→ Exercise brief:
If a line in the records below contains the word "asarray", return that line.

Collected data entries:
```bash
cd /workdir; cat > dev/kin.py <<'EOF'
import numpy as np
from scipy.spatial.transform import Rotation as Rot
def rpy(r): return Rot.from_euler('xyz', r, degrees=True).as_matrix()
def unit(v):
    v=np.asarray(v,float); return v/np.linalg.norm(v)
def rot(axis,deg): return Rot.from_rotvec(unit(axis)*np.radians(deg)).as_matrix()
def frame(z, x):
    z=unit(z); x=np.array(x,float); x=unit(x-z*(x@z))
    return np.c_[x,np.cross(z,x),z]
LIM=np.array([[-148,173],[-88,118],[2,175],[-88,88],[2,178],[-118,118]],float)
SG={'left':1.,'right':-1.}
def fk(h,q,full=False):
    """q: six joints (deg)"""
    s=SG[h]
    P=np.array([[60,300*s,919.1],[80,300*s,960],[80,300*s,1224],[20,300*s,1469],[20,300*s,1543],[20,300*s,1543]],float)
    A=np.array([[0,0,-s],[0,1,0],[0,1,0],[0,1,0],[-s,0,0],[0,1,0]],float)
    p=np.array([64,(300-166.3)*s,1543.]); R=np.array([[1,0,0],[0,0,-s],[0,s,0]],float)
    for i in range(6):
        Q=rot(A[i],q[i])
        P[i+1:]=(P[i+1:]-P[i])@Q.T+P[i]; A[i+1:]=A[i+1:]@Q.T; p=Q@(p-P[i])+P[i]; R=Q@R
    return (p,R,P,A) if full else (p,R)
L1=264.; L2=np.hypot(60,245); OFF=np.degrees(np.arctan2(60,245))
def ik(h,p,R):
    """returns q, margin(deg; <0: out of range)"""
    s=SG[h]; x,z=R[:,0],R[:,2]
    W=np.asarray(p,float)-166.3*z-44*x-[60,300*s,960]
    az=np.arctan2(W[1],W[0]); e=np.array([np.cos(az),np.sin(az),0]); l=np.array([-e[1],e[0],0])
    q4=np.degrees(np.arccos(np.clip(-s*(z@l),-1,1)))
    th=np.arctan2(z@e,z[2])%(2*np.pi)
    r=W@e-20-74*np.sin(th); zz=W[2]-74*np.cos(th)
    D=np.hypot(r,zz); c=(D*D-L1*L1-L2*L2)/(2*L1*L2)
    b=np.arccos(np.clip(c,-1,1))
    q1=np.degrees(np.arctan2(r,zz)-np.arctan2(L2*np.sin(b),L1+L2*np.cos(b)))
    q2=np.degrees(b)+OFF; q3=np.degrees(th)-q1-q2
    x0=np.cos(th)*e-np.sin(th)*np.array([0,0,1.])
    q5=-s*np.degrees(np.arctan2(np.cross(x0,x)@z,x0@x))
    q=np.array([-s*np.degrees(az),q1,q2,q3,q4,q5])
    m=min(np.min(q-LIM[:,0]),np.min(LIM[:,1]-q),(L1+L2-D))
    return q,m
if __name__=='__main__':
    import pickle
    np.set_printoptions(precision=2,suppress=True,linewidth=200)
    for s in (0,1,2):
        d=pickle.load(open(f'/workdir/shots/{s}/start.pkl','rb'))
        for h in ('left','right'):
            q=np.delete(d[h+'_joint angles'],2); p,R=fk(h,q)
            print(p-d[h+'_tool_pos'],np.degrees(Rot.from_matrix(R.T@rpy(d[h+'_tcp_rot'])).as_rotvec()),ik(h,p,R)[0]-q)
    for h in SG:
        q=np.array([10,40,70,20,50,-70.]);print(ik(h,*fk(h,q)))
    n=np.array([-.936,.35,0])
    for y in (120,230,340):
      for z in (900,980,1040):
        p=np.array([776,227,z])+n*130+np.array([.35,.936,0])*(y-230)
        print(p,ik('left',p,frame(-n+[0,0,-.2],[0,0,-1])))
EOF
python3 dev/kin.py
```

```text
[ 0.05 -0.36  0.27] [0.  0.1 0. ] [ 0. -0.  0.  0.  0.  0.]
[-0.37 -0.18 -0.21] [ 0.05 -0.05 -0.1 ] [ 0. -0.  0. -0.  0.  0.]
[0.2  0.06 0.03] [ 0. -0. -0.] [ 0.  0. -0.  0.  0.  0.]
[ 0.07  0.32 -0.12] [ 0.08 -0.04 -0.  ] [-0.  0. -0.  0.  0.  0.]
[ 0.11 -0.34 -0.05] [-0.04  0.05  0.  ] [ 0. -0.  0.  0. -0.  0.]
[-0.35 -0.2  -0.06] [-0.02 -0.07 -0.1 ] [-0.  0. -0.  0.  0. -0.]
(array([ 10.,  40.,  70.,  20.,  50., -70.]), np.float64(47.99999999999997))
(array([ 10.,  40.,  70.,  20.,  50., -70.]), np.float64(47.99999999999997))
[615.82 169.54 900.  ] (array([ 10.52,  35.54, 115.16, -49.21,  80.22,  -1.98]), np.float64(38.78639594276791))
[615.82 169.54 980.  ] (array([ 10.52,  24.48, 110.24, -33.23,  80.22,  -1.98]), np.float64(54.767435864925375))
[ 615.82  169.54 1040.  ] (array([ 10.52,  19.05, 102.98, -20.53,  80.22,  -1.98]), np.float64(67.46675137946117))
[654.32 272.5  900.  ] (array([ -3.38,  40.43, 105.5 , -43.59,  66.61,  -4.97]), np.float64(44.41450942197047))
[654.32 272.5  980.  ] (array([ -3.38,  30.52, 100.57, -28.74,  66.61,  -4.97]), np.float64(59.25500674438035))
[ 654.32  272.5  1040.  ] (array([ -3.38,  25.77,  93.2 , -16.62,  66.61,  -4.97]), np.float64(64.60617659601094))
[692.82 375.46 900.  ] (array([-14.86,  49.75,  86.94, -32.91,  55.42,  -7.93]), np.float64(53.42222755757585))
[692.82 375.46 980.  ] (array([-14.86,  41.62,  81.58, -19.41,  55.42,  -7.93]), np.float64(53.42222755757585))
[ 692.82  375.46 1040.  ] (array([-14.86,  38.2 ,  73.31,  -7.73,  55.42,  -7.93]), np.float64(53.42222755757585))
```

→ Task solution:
    v=np.asarray(v,float); return v/np.linalg.norm(v)
    W=np.asarray(p,float)-166.3*z-44*x-[60,300*s,960]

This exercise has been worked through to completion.